Centroid Moment Tensor catalog with 3D lithospheric wavespeed model: the
2016-2017 Central Apennines sequence
Abstract
Moment tensor inversions of broadband velocity data are usually managed
by adopting Green’s functions for 1D layered seismic wavespeed models.
This assumption can impact on source parameter estimates in regions with
complex 3D heterogeneous structures and rock properties discontinuities.
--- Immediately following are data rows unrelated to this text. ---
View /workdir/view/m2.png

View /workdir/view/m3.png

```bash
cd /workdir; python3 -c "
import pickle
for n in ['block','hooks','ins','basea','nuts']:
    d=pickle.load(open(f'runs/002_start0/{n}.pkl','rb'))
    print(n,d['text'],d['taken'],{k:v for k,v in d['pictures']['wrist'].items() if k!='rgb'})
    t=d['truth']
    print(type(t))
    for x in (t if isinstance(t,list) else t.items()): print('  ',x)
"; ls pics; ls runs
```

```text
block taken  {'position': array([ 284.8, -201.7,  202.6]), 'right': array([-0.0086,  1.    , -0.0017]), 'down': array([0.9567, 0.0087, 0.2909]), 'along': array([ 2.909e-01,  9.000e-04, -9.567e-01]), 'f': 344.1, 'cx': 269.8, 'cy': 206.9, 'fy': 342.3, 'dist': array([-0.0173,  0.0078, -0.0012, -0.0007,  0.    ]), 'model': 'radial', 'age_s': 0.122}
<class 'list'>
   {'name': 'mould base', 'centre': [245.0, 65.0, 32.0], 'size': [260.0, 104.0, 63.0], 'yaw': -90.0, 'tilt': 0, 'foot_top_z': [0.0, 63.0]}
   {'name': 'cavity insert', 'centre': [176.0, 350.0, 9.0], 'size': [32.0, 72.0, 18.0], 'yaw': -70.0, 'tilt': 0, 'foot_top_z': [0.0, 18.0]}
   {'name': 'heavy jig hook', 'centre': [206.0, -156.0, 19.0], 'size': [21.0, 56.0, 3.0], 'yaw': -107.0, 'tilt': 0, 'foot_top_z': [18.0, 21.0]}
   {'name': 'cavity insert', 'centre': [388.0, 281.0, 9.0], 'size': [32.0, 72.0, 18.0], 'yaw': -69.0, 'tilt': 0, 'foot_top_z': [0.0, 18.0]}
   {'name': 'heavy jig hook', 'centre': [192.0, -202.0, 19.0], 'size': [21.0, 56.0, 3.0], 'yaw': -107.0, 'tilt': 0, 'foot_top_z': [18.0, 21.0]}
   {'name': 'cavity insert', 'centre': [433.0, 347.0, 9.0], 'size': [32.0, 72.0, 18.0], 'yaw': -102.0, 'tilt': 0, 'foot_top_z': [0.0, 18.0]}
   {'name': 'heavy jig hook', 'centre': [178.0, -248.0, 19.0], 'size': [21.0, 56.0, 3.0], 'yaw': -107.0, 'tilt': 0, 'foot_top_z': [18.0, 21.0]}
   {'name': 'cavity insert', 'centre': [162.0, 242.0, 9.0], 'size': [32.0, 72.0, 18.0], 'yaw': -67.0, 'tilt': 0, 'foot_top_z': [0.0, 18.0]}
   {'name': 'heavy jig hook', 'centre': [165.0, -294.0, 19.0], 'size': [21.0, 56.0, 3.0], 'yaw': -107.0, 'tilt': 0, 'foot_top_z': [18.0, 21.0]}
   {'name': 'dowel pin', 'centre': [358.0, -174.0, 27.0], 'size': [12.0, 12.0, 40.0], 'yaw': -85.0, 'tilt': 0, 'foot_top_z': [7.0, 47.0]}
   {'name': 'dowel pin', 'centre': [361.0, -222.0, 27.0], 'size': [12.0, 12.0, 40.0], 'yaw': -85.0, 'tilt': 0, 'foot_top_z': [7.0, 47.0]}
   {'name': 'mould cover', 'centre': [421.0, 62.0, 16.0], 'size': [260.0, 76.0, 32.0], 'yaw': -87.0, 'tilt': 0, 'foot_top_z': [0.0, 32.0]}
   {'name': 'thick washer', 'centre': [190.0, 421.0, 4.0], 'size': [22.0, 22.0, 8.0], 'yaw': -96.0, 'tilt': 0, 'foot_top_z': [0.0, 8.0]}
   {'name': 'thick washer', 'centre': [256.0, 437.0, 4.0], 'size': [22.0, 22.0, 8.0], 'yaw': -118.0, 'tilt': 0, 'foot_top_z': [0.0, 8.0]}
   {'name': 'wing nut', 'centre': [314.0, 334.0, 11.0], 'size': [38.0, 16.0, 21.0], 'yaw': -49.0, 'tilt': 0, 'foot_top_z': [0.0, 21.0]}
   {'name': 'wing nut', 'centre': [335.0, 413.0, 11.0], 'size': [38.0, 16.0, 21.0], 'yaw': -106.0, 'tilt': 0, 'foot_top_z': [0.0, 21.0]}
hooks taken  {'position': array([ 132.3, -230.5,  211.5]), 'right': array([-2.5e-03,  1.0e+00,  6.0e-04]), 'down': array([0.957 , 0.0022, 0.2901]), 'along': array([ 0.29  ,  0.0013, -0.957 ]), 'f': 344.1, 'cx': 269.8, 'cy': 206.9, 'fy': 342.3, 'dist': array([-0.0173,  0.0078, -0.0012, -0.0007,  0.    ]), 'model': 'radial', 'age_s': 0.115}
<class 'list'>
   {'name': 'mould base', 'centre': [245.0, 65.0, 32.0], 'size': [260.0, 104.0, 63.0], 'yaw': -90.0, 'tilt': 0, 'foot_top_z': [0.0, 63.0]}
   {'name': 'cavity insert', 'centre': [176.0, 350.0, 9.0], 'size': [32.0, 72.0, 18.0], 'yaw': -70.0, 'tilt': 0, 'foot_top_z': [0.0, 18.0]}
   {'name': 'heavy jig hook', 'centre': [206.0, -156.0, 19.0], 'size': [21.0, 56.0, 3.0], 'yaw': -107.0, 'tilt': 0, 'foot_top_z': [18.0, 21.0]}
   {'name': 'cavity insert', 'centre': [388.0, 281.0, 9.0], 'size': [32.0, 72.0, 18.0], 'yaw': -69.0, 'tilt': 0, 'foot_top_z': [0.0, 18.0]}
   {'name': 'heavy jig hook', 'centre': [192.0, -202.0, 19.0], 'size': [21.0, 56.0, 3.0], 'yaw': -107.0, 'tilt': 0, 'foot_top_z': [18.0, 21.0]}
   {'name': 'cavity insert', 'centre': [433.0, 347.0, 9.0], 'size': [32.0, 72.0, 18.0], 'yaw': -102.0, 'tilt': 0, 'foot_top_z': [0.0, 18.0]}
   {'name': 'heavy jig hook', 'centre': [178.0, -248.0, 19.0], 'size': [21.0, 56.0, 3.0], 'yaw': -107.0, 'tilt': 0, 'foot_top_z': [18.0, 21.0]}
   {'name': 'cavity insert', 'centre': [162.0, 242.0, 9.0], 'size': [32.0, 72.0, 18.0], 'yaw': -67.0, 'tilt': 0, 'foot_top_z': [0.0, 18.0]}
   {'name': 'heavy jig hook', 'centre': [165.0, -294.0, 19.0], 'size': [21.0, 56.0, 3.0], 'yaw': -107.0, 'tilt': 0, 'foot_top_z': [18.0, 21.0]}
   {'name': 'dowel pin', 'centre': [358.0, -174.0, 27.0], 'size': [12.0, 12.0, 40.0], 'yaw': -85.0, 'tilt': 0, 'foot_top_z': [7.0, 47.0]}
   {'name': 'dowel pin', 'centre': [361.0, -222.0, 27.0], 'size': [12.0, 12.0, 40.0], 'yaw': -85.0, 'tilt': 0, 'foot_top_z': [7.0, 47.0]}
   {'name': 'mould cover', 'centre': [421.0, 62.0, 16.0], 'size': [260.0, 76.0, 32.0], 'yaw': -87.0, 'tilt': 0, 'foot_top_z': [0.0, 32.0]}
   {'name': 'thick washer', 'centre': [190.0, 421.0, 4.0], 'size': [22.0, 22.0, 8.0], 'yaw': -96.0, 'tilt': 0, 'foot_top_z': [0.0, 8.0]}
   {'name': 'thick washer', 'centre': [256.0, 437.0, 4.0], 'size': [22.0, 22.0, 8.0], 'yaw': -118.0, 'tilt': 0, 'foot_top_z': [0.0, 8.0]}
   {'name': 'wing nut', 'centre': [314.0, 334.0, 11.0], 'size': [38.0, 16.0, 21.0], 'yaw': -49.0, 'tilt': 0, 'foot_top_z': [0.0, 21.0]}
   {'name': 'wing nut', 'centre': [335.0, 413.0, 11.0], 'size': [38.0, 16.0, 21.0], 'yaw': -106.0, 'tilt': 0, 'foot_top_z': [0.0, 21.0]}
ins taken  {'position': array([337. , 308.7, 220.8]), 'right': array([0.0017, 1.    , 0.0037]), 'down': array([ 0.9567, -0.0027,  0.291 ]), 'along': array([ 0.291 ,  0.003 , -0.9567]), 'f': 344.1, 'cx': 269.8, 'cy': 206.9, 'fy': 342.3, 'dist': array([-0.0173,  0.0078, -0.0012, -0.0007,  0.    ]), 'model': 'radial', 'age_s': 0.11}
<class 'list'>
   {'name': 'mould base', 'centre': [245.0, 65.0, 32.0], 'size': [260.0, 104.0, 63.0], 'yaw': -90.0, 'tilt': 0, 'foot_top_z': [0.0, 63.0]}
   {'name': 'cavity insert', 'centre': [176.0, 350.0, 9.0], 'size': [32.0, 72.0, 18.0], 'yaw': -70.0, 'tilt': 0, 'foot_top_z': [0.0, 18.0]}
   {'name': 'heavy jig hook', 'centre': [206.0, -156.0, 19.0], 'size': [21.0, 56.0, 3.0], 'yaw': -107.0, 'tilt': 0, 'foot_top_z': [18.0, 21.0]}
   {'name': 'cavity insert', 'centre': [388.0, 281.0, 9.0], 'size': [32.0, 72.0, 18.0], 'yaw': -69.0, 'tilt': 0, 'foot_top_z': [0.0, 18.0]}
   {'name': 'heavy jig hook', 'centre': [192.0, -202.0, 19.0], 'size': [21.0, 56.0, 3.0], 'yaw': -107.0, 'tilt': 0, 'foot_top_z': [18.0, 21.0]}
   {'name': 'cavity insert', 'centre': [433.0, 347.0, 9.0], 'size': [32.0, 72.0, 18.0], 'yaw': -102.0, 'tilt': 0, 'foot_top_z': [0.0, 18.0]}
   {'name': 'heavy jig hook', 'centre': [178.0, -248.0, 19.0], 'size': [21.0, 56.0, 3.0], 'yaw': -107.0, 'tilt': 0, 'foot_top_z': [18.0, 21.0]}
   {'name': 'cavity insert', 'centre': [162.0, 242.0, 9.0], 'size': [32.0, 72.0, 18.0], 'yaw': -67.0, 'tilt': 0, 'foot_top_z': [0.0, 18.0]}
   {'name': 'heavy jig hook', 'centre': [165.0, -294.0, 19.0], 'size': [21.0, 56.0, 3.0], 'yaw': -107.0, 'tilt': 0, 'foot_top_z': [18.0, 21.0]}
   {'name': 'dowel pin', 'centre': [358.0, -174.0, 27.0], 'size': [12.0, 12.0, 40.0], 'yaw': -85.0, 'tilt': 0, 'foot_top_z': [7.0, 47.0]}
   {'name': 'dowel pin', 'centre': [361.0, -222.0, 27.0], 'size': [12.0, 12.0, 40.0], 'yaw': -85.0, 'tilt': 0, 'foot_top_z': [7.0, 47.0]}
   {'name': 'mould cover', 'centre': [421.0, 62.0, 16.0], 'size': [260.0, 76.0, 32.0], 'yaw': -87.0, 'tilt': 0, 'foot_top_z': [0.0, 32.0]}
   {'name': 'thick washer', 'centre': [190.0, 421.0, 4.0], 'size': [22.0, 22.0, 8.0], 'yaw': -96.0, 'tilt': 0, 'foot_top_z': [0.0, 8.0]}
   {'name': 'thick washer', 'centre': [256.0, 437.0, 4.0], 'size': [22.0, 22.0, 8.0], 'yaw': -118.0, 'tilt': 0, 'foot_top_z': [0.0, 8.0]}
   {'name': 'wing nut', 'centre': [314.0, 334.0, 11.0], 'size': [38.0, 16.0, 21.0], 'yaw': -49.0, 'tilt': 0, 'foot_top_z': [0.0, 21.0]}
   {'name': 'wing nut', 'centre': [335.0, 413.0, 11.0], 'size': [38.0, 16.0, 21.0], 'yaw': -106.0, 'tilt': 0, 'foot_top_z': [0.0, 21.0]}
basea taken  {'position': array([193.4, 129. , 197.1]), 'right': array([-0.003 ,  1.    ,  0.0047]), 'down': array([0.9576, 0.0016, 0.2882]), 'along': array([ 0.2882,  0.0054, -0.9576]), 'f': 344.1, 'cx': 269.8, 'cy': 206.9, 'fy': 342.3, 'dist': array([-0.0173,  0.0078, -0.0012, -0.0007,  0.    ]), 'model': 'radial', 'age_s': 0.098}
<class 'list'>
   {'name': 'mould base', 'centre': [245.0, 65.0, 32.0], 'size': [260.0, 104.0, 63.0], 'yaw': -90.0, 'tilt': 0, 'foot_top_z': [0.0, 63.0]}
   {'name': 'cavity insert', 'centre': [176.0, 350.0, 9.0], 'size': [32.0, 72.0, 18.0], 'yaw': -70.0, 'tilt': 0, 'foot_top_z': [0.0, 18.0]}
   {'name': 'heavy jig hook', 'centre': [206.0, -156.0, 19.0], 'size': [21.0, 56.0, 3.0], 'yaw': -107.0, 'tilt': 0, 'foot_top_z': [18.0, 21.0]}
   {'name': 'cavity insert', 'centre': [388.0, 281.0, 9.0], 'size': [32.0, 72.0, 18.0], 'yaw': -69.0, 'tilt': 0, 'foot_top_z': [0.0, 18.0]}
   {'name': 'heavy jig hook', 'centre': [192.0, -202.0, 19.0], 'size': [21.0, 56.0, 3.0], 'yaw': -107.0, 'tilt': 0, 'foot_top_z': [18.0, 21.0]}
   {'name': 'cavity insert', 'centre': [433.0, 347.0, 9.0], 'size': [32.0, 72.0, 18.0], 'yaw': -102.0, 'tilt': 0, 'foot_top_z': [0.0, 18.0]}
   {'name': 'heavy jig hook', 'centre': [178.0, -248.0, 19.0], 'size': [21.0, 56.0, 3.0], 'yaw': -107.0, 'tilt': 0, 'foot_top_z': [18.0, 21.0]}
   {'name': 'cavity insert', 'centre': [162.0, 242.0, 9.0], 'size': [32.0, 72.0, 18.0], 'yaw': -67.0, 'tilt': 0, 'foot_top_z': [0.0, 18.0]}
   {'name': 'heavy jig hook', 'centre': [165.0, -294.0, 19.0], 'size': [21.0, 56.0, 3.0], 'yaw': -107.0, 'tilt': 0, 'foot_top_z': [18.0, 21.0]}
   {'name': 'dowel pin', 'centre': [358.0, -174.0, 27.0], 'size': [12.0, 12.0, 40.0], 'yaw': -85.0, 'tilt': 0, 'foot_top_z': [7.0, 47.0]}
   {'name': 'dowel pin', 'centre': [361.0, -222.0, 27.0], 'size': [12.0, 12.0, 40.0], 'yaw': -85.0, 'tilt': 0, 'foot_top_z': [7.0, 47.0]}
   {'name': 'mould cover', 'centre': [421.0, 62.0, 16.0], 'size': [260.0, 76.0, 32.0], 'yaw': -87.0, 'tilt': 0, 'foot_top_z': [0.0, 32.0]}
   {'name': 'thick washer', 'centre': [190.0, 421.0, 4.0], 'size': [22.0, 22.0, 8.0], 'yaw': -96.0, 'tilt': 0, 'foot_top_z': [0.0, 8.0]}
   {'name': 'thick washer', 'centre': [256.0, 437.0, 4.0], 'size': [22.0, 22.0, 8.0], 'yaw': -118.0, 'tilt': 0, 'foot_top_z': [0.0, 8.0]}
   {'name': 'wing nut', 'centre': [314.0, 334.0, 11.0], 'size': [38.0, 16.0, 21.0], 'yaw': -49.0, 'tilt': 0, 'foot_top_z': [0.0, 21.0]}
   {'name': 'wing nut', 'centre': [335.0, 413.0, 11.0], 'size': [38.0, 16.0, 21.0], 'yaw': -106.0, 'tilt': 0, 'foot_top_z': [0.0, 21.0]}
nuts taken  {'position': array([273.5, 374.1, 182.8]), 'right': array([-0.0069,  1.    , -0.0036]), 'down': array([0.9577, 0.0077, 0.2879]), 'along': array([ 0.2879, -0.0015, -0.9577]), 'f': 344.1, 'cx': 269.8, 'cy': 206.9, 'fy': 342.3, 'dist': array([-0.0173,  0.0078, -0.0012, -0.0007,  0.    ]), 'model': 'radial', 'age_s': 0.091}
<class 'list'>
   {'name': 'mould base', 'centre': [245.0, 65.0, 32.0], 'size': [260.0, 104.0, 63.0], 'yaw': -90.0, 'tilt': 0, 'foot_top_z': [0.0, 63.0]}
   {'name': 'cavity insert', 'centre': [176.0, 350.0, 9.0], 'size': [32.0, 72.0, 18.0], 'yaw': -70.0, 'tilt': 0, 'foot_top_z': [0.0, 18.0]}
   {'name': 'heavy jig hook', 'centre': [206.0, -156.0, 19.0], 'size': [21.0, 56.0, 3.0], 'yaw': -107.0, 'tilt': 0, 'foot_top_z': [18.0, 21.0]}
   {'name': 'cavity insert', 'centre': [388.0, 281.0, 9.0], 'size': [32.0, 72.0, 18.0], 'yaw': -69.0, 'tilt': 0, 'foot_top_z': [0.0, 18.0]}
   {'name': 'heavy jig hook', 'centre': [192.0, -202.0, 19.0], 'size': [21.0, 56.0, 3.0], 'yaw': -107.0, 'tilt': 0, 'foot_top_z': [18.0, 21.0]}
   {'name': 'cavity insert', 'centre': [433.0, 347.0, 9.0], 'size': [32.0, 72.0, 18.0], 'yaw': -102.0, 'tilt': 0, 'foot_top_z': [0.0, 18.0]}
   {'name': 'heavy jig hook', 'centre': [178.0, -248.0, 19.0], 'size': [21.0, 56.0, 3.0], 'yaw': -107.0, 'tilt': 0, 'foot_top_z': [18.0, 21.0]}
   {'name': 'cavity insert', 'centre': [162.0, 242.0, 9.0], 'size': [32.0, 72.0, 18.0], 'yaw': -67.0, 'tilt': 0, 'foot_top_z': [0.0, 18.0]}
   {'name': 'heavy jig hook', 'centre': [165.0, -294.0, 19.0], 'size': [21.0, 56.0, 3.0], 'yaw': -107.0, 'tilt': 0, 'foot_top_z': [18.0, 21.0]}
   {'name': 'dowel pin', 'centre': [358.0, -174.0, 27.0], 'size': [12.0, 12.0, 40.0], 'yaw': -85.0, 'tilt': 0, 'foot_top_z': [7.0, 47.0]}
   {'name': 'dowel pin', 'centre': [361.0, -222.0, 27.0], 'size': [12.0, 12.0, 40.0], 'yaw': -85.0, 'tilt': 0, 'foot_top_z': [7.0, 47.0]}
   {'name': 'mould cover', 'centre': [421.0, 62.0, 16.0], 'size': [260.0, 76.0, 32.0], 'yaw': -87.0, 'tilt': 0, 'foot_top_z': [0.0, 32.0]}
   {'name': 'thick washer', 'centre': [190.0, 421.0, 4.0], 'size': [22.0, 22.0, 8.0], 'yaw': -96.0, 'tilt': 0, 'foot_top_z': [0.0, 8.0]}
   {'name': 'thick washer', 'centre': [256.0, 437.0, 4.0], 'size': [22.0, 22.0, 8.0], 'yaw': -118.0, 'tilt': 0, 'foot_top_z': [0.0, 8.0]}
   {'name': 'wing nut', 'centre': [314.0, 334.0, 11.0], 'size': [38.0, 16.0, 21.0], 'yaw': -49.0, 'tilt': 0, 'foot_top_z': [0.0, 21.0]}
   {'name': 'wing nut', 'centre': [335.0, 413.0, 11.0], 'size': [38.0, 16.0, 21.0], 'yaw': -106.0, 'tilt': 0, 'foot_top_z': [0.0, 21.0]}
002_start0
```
In this work, we present a new Centroid Moment Tensor (CMT) Catalog for
the Amatrice–Visso–Norcia (AVN) seismic sequence based on a recently
generated 3D wavespeed model for the Italian lithosphere. Forward
synthetic seismograms and Fréchet derivatives for CMT–3D inversions of
159 earthquakes with Mw ≥ 3.0 are simulated using a spectral–element
method (SEM) code. By comparing the retrieved solutions with those from
Time Domain Moment Tensor (TDMT) catalog, obtained with a 1D wavespeed
model calibrated for Central Apennines (Italy), we observe a remarkable
degree of consistency in terms of source geometry, kinematics, and
magnitude. Significant differences are found in centroid depths, which
are more accurately estimated using the 3D model. Finally, we present a
newly designed parameter, τ, to better quantify and compare
a–posteriori the reliability of the obtained MT solutions. This
parameter measures the goodness of fit between observed and synthetic
seismograms accounting for differences in amplitude and arrival time,
percentage of fitted seconds, together with the usual L2–norm estimate.
These CMT–3D solutions represent the first Italian CMT catalog based on
a full–waveform 3D wavespeed model and provide robust source parameters
with potential implications for the structures activated during the
sequence. The developed approach can be readily applied to more complex
Italian regions where a 1D wavespeed model is underperforming.